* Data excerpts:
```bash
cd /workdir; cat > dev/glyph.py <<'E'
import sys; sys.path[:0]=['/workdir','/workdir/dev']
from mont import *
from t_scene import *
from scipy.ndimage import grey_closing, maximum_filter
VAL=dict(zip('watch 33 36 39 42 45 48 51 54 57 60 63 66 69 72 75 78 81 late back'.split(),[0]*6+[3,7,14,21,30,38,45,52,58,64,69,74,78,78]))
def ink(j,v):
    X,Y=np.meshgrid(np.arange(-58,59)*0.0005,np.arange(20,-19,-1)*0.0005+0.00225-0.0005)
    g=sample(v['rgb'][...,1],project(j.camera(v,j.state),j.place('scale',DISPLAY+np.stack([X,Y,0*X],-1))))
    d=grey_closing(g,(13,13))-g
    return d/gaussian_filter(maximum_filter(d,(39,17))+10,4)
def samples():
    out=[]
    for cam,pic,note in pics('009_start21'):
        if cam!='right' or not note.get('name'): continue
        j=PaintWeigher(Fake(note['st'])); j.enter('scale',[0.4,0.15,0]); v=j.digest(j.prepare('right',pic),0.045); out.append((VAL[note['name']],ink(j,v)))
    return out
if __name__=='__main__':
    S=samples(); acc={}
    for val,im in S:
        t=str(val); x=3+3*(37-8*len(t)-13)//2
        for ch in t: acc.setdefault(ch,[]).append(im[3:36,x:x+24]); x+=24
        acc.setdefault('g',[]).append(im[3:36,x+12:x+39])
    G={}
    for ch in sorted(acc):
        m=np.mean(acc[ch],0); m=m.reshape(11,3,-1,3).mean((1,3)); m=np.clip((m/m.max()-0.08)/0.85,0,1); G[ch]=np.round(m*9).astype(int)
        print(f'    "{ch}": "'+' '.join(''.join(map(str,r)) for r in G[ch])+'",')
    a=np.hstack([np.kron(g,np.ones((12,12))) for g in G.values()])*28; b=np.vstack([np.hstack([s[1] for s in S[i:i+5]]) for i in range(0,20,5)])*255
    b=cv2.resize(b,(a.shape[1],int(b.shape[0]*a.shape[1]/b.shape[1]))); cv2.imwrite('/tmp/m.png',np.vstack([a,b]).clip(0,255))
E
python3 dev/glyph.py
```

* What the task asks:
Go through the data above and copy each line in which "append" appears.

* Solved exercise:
        j=PaintWeigher(Fake(note['st'])); j.enter('scale',[0.4,0.15,0]); v=j.digest(j.prepare('right',pic),0.045); out.append((VAL[note['name']],ink(j,v)))
        for ch in t: acc.setdefault(ch,[]).append(im[3:36,x:x+24]); x+=24
        acc.setdefault('g',[]).append(im[3:36,x+12:x+39])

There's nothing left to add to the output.